This deponent further saith that in the year 1774, he accompanied Lord Dunmore on the expedition against the Shawnese and other Indians on the Siota, that on their arrival within fifteen miles of the towns, they were met by a flag, and a white man by the name of Elliott, who informed Lord Dunmore that the Chiefs of the Shawnese had sent to request his Lordship to halt his army and send in some person, who understood their language; that this deponent, at the request of Lord Dunmore and the whole of the officers with him, went in; that on his arrival at the towns, Logan, the Indian, came to where this deponent was sitting with the Corn-Stalk, and the other chiefs of the Shawnese, and asked him to walk out with him; that they went into a copse of wood, where they sat down, when Logan, after shedding abundance of tears, delivered to him the speech, nearly as related by Mr. Jefferson in his Notes on the State of Virginia; that he the deponent told him then that it was not Col.
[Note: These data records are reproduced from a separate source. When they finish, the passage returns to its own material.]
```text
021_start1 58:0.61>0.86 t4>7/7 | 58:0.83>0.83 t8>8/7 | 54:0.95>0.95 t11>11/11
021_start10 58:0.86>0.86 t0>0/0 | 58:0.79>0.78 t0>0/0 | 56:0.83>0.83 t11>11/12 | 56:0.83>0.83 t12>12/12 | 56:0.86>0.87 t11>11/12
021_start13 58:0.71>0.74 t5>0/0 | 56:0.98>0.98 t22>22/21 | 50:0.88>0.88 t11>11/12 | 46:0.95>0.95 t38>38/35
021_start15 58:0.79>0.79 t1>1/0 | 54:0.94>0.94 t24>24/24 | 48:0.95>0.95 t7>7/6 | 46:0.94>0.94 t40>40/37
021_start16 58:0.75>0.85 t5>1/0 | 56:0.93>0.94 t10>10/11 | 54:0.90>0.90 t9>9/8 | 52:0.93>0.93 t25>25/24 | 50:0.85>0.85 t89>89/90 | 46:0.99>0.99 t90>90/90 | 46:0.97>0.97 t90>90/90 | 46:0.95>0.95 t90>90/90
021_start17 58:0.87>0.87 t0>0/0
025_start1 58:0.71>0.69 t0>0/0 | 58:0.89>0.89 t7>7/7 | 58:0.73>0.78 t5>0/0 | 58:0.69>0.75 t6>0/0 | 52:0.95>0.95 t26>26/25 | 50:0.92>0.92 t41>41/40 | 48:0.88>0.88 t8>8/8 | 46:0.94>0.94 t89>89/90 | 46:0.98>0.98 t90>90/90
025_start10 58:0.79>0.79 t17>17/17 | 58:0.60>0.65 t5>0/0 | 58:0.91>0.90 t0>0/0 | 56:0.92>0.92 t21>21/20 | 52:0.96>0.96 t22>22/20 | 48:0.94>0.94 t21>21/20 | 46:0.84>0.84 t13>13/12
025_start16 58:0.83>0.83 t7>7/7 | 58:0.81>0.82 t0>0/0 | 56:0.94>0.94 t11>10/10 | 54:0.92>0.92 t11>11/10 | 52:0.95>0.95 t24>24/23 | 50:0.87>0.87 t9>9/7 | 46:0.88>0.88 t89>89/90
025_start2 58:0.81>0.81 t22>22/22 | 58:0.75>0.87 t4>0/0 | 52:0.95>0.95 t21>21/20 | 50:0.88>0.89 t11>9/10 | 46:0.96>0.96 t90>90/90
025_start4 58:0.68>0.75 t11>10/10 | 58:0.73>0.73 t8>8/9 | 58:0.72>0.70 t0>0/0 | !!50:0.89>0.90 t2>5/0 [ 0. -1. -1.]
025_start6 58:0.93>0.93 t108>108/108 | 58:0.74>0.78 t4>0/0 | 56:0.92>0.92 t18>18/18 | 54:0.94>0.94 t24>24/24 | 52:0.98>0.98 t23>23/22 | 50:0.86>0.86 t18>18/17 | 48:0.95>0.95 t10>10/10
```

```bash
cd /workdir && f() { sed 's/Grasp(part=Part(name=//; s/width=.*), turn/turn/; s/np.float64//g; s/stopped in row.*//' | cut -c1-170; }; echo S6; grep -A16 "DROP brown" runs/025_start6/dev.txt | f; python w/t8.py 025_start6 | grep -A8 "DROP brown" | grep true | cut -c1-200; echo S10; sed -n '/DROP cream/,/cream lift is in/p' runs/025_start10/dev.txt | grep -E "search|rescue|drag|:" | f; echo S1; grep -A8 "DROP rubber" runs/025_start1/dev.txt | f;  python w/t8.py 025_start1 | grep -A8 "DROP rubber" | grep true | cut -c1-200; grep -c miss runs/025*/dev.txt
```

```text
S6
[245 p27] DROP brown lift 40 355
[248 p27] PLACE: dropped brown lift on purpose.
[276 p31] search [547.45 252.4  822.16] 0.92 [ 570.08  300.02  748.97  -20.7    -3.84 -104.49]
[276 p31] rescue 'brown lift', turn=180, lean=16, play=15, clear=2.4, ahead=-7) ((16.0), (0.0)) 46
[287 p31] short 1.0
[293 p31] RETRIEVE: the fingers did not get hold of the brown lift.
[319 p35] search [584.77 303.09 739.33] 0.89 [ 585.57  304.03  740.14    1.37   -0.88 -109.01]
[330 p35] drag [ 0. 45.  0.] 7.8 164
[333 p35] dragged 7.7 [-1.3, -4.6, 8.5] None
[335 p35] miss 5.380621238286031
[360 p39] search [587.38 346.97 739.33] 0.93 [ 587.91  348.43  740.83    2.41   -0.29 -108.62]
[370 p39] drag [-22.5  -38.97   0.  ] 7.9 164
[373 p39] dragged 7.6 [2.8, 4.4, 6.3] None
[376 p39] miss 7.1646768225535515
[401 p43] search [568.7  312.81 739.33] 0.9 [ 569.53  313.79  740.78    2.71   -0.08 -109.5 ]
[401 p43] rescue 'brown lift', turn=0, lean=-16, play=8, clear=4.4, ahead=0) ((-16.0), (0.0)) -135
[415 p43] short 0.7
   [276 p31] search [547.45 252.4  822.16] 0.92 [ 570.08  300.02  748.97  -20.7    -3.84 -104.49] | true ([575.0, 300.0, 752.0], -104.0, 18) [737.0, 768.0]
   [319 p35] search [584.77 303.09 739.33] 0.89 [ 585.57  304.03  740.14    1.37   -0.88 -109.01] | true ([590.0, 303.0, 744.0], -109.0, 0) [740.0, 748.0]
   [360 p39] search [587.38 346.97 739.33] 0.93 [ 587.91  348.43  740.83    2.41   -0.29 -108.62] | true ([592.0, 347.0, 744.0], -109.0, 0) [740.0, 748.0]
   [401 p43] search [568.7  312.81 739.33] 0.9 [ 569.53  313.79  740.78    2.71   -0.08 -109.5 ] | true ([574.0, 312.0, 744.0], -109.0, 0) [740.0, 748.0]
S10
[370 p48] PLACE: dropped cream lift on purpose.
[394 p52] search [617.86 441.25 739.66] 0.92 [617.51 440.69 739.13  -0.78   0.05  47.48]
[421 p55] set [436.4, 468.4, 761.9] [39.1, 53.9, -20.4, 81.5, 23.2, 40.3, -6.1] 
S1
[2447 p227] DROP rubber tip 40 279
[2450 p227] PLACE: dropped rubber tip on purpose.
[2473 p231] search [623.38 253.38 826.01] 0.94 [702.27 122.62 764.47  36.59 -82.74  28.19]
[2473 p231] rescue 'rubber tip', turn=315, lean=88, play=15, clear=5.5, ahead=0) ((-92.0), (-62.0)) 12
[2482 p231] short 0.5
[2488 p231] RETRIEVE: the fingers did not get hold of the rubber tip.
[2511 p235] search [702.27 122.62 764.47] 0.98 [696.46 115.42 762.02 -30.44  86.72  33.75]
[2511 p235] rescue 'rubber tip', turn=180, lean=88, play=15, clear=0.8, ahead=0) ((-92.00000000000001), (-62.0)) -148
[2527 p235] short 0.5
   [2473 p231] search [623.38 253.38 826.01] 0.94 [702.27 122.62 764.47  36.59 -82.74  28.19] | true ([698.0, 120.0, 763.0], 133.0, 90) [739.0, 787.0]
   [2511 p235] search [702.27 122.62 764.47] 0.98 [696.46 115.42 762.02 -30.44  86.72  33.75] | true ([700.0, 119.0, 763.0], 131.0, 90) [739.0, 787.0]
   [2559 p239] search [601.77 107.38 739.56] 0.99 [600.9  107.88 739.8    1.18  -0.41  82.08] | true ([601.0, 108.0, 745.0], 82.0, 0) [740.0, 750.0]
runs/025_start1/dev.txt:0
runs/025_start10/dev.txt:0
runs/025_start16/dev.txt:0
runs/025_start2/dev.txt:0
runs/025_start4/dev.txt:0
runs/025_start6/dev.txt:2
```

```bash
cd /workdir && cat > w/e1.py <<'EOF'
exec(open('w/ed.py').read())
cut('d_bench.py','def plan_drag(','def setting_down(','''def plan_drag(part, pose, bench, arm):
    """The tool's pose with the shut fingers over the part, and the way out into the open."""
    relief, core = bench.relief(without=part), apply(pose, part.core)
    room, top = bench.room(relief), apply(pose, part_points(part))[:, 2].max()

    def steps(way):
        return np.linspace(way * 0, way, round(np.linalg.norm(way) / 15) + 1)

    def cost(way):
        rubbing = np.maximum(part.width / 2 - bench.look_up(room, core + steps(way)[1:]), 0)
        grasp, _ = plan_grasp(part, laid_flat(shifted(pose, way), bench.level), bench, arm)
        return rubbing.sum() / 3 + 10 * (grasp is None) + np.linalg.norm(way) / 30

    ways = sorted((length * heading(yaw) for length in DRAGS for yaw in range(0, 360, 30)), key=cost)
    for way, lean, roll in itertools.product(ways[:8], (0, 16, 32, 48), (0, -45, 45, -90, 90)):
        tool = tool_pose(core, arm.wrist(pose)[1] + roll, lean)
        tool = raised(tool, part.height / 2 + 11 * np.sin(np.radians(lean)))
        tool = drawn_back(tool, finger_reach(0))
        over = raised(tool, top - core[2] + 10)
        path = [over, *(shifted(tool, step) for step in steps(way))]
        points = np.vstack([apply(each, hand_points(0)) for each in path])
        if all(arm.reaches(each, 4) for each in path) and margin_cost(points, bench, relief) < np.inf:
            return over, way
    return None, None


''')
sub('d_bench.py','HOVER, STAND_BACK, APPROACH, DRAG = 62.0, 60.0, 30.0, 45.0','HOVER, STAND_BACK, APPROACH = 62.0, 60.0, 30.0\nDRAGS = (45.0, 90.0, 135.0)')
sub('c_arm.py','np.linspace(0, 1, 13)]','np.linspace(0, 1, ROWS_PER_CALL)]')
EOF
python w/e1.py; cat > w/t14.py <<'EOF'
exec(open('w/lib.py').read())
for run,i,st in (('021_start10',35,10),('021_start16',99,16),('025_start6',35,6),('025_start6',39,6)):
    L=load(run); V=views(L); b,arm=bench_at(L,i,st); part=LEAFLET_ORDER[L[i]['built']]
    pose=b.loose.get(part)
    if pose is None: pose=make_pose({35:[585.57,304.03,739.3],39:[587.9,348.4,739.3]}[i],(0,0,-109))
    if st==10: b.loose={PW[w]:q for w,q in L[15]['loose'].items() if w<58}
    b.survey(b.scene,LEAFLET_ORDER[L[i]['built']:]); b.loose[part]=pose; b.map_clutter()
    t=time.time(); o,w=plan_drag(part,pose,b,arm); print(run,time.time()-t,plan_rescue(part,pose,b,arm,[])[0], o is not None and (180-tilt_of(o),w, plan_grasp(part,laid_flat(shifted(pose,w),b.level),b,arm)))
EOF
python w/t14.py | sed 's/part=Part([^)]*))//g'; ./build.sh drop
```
Cresap who had murdered his relations, and that although his son Captain Michael Cresap was with the party who killed a Shawnese chief and other Indians, yet he was not present when his relations were killed at Baker's near the mouth of Yellow Creek on the Ohio; that this deponent on his return to camp delivered the speech to Lord Dunmore; and that the murders perpetrated as above were considered as ultimately the cause of the war of 1774, commonly called Cresap's war.

JOHN GIBSON. 
Sworn and subscribed the 4th April,
1800, at Pittsburg, before me,
 
Jer. Barker.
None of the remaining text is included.